Hence proto-humans indubitably engaged in, and continue to engage in, what is called "niche construction", creating cultural niches that provide understandings key to survival, and undergoing evolutionary changes that optimize their ability to flourish in such niches. Selection pressures that operated to sustain instincts important for survival in prior niches would be expected to relax as humans became increasingly dependent on their self-created cultural niches, while any innovations that facilitated cultural adaptation — in this case, innovations in language competency — would be expected to spread.

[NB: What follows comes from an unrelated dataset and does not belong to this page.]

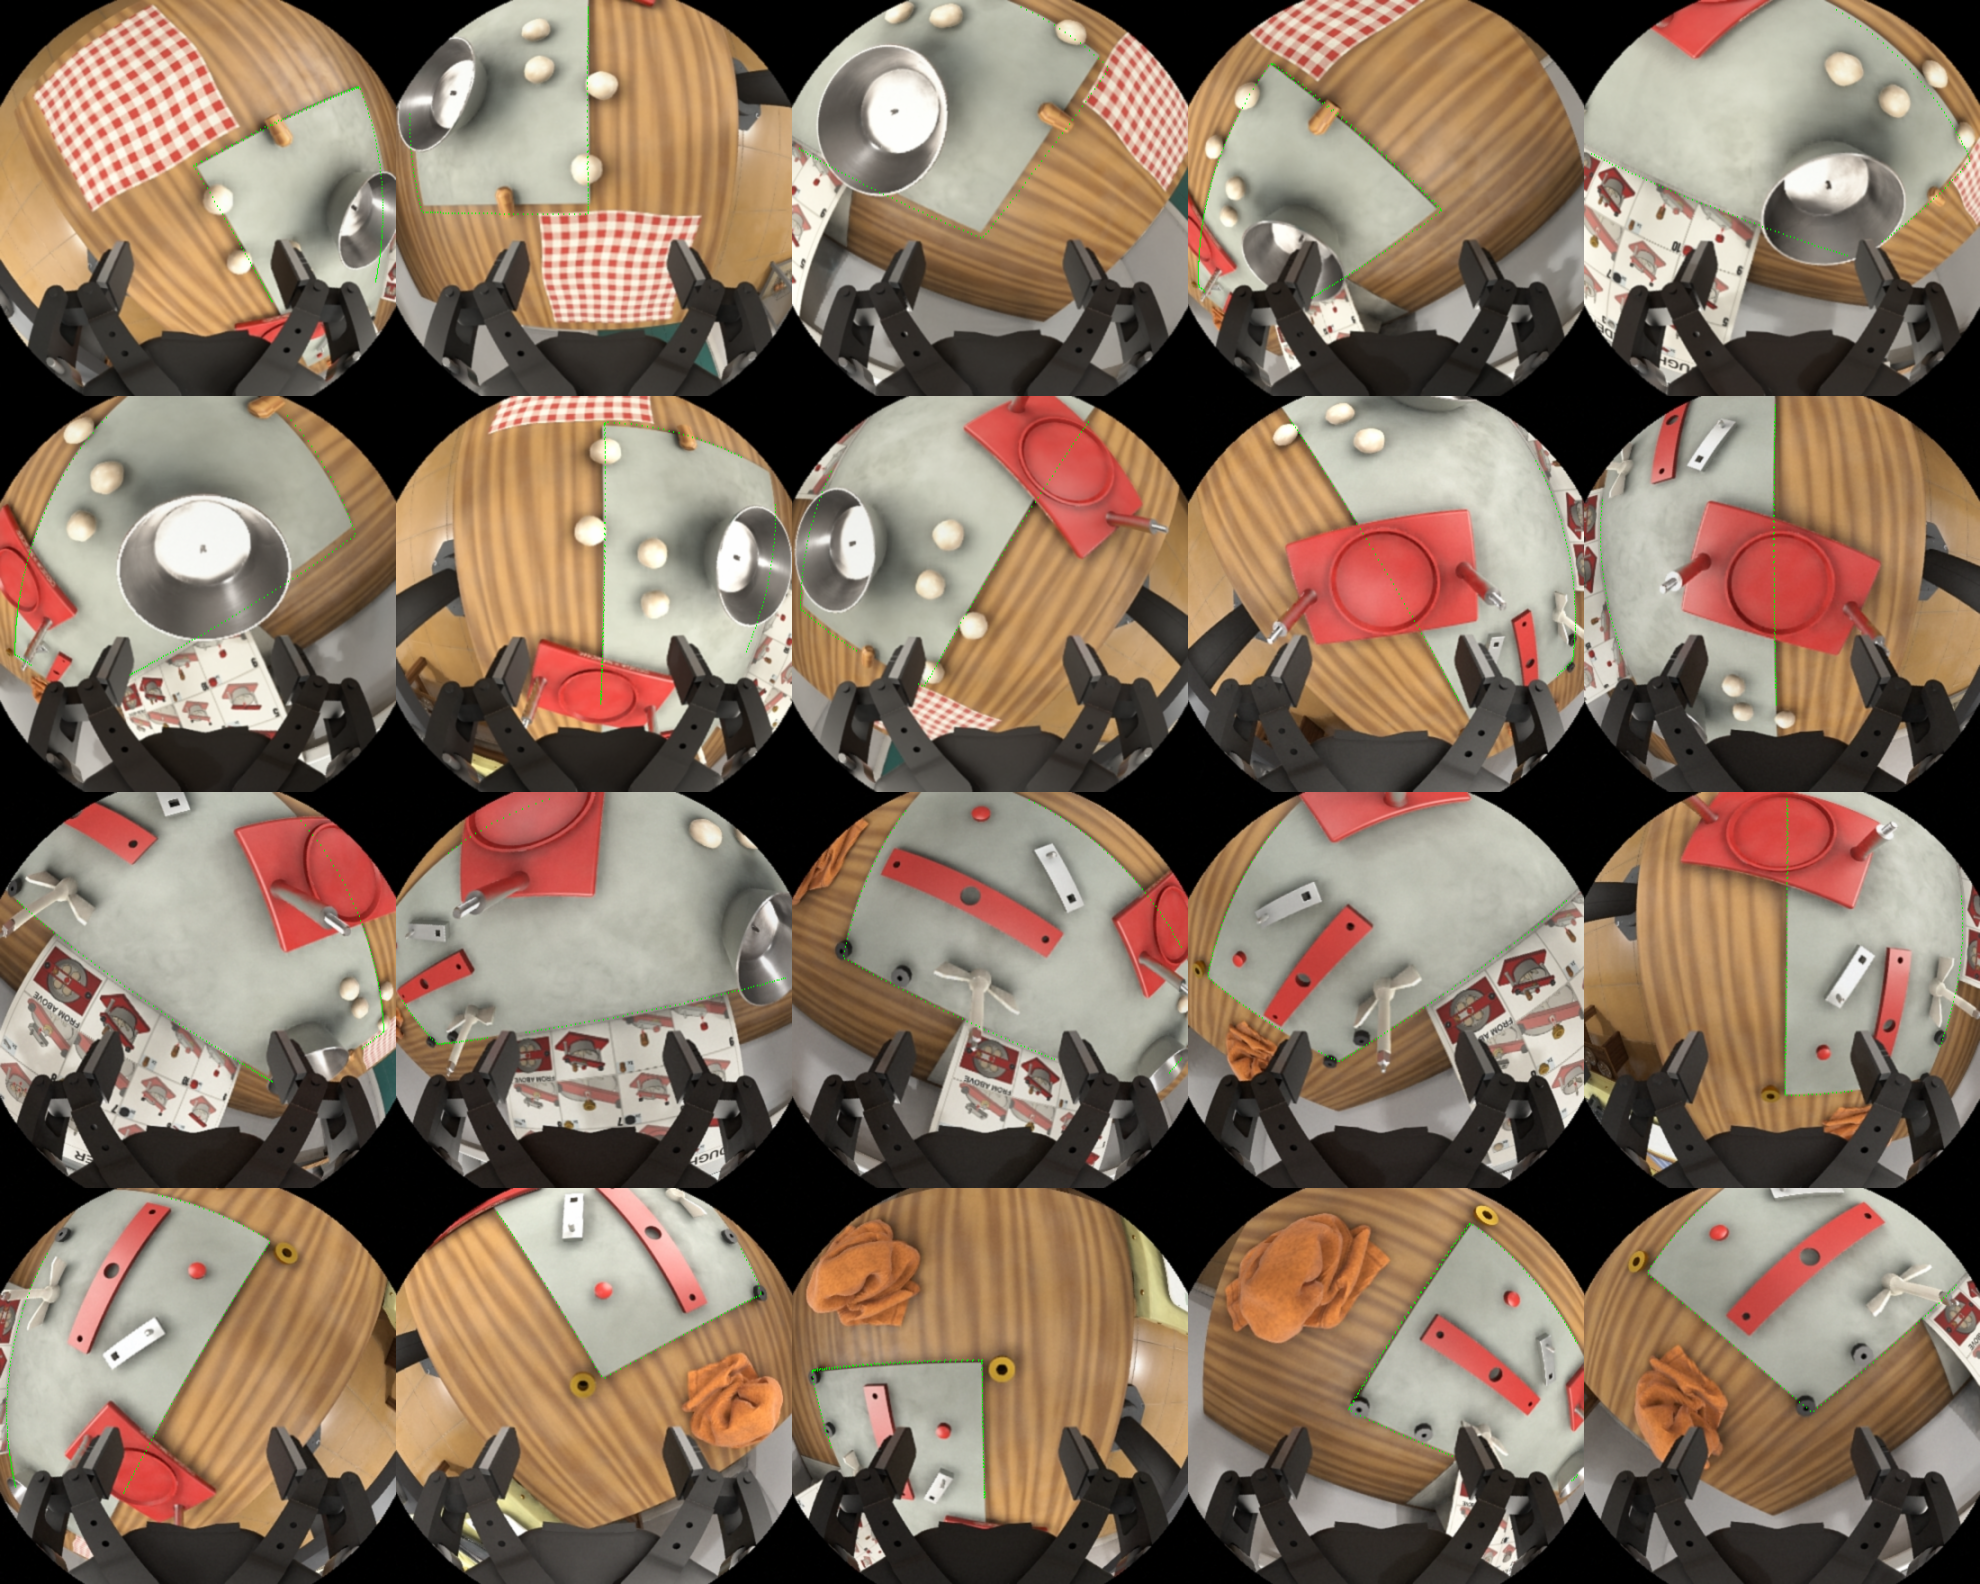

So, Deacon suggests, one way to think about human evolution is that we are basically self-domesticated apes. Just as domestication relaxed selection for stereotypic songs in the finches — mate choice was supplanted by choices made by the aesthetic sensibilities of bird breeders and their customers — so might our cultural domestication have relaxed selection on many of our primate behavioral traits, allowing old pathways to degenerate and reconfigure. Given the highly indeterminate way that mammalian brains develop — they basically construct themselves "bottom up," with one set of neuronal interactions setting the stage for the next round of interactions — degraded pathways would tend to seek out and find new opportunities for synaptic hookups. Such inherited de-differentiations of brain pathways might have contributed to the functional complexity that characterizes human language. And, as exemplified by the finches, such de-differentiations can occur in very rapid timeframes.
Such a scenario in no way suggests that classic natural selection did not play important roles in sculpting our modern language capabilities — doubtless it did. But it lifts up the important role that can also be played by various forms of drift. Another example, found in all organisms, is the path taken by gene duplications: one copy typically continues to cover the original function while the second accumulates mutations and, on occasion, generates proteins with novel shapes that participate in novel functions.
As Deacon puts it: "Perhaps our great leap forward required first taking a few steps back."